Question about void pointers

[raphfrk]

Is this valid?

int a[20];
void *b;

b = (void *)a; // b points to a[0]

b += 5*sizeof(*a); // b points to a[5]

a[5] = 100;

printf( "%d\n" , *((int *)b) ); // prints 100

If so, if a had been a struct, would it still work?

Is there a possibility that the array could contain some padding, so
rather than sizeof, the assignment would be

b += 5*( (void *)(&(a[1])) - (void *)(&(a[0]));

which seems more more complex.

Would any padding be incorporated into sizeof anyway?

 

[vippstar]

Is this valid?

int a[20];
void *b;

b = (void *)a; // b points to a[0]

No need for the cast.

b += 5*sizeof(*a); // b points to a[5]

No, it's not valid. you can not perform arithmetic operations on void
* pointers.
If it compiles, it's because you have extensions enabled. Extensions
are topical to the newsgroup dedicated to the compiler that makes use
of them.
Assuming you had something like

b = ((unsigned char *)b) + 5 * sizeof *a;

Yes, that would be ok.

a[5] = 100;

printf( "%d\n" , *((int *)b) ); // prints 100

Yes, that is valid. Assuming you use my fixes.

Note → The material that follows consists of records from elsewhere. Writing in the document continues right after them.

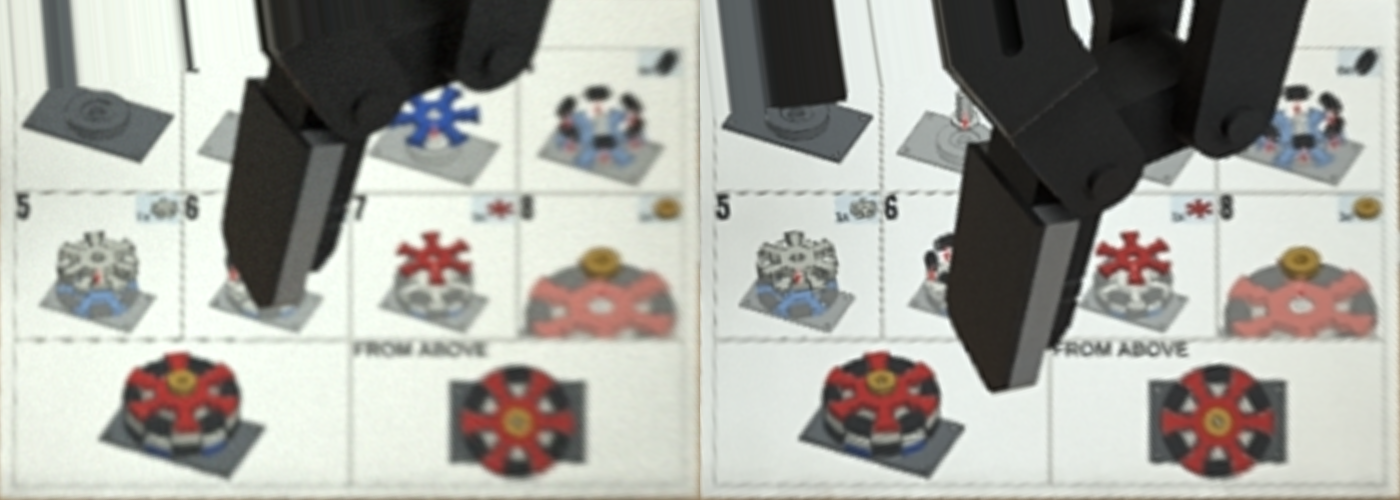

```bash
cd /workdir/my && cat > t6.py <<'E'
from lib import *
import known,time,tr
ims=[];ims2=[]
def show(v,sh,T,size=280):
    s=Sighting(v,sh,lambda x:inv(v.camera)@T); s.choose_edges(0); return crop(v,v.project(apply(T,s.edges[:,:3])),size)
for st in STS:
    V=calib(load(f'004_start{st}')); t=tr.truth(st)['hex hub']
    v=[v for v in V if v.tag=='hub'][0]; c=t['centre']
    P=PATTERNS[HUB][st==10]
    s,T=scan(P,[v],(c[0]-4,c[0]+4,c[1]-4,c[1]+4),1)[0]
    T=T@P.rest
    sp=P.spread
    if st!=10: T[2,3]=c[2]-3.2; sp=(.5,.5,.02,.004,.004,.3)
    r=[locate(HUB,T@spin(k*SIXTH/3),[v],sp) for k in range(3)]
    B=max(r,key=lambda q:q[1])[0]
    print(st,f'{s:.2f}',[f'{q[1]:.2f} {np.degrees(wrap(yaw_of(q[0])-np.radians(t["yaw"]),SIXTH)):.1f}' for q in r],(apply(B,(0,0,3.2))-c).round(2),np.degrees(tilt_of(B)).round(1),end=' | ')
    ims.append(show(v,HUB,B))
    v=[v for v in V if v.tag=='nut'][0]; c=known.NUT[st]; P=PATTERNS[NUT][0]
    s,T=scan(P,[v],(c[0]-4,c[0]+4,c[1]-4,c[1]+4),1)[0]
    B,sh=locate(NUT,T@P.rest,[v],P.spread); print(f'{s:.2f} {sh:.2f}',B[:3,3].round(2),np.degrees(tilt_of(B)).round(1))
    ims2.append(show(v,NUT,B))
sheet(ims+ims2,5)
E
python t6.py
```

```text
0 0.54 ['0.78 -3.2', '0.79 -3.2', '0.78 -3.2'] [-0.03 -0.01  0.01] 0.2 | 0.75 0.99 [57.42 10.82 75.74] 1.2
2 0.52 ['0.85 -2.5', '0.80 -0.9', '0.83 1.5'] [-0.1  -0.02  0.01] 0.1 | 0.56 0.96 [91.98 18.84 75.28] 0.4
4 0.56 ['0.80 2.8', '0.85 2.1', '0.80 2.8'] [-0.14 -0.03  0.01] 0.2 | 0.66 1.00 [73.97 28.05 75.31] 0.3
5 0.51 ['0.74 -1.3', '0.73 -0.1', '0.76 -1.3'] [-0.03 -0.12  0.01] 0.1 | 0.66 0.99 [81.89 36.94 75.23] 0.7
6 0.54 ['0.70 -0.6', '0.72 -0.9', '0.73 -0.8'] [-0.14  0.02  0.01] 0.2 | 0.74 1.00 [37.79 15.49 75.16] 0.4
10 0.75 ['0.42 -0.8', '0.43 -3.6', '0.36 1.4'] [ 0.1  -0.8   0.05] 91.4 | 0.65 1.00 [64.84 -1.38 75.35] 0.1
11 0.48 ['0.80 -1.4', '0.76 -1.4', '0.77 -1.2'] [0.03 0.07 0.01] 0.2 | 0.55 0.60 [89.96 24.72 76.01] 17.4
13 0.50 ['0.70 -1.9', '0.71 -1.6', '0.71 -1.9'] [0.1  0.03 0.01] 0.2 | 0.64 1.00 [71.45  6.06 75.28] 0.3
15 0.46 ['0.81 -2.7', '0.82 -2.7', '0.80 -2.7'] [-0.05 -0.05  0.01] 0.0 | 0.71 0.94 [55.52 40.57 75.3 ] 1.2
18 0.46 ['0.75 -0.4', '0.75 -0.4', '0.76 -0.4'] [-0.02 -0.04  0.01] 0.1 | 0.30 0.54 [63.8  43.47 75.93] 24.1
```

If so, if a had been a struct, would it still work?

Is there a possibility that the array could contain some padding, so
rather than sizeof, the assignment would be

No. Arrays don't have padding bytes.

b += 5*( (void *)(&(a[1])) - (void *)(&(a[0]));

which seems more more complex.

Would any padding be incorporated into sizeof anyway?

Yes, sizeof reports the size of an object. Padding bits & bytes belong
to the size of the object.

if sizeof (unsigned int) == 4 and CHAR_BIT == 8, it doesn't mean
unsigned int has 32 value bits.
It might have 16 or less padding bits. (but not more, because of the
guarantee that UINT_MAX >= 65535)

 

[sh.vipin]

Is this valid?

int a[20];
void *b;

b = (void *)a;  // b points to a[0]

b += 5*sizeof(*a); // b points to a[5]

a[5] = 100;

printf( "%d\n" , *((int *)b) ); // prints 100

If so, if a had been a struct, would it still work?

Is there a possibility that the array could contain some padding, so
rather than sizeof, the assignment would be

b += 5*( (void *)(&(a[1])) - (void *)(&(a[0]));

which seems more more complex.

Would any padding be incorporated into sizeof anyway?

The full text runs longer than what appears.